Third, the IJ found that Chun Mendez had not established

a well-founded fear of future persecution on account of a protected

ground. The IJ first addressed Chun Mendez's claimed membership

in the PSG of "communal landowners of Ixchiguán, Guatemala that

refused to cooperate with criminal gangs." After assuming without deciding that the PSG was cognizable, the IJ nonetheless found

that because Chun Mendez "testified that she [was] not a landowner

and that her grandmother owns the house in Ixchiguán, and there is

insufficient evidence in the record that [Chun Mendez] has communal

ownership of the land," Chun Mendez had not established membership

in the PSG. The IJ further determined that, even if Chun Mendez

had established membership in the PSG, she "ha[d] not established

an objectively reasonable fear of persecution."
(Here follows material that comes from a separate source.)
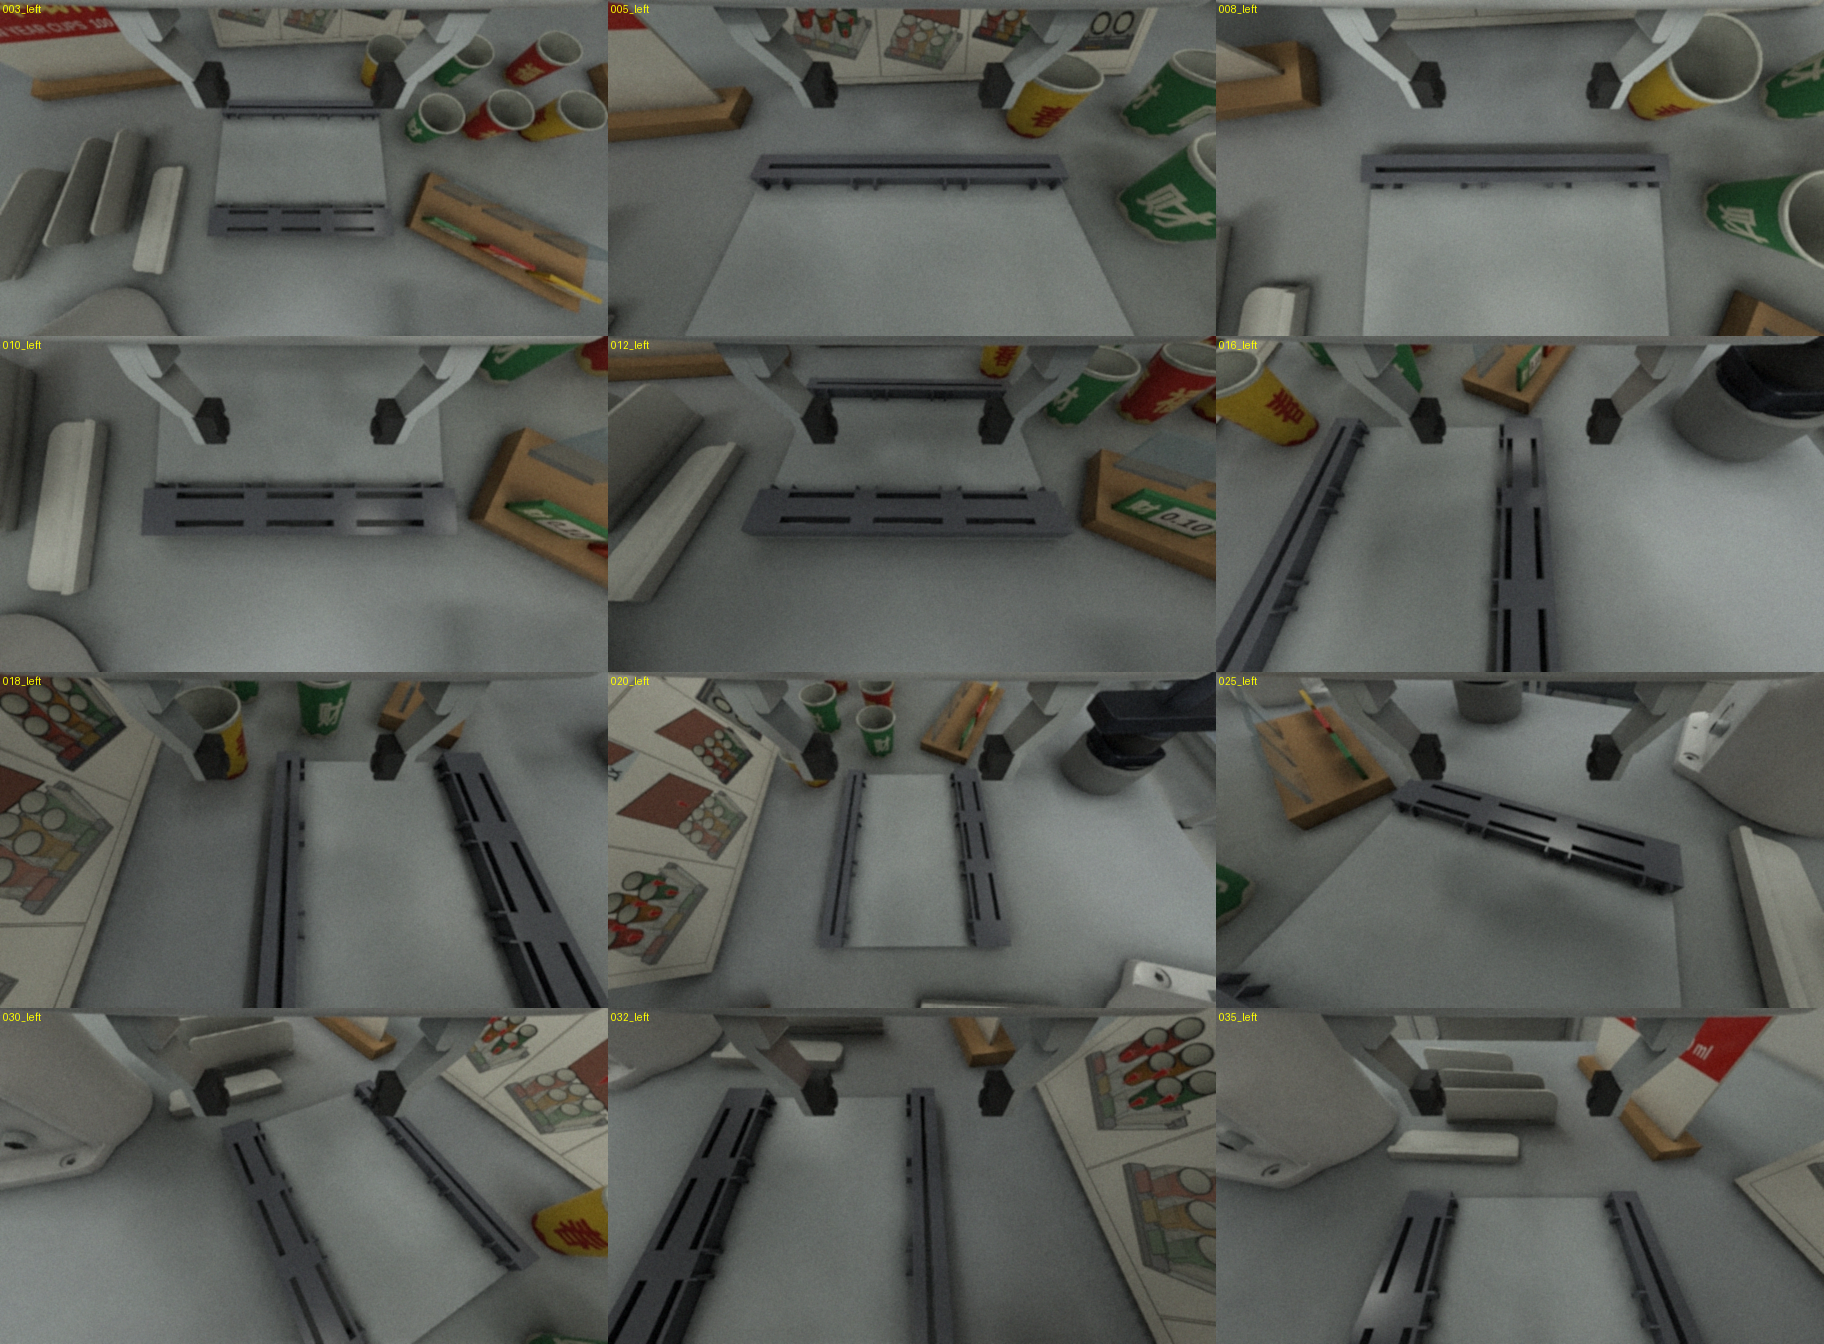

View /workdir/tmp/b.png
The IJ then turned to Chun Mendez's claim of having a

well-founded fear of persecution on account of her race as an

indigenous woman of Mam descent and found that she "ha[d] not

demonstrated that [she] would be singled out for persecution or

that there is a pattern or practice of persecuting individuals of

[her] race." The IJ noted that the evidence in the record, as

well as Chun Mendez's testimony, "indicate[d] that the harm [she]

fear[s] is on account of a decade's old land and resources dispute"

and is not motivated, at least in part, by her race. Thus, the IJ

denied Chun Mendez's application for asylum.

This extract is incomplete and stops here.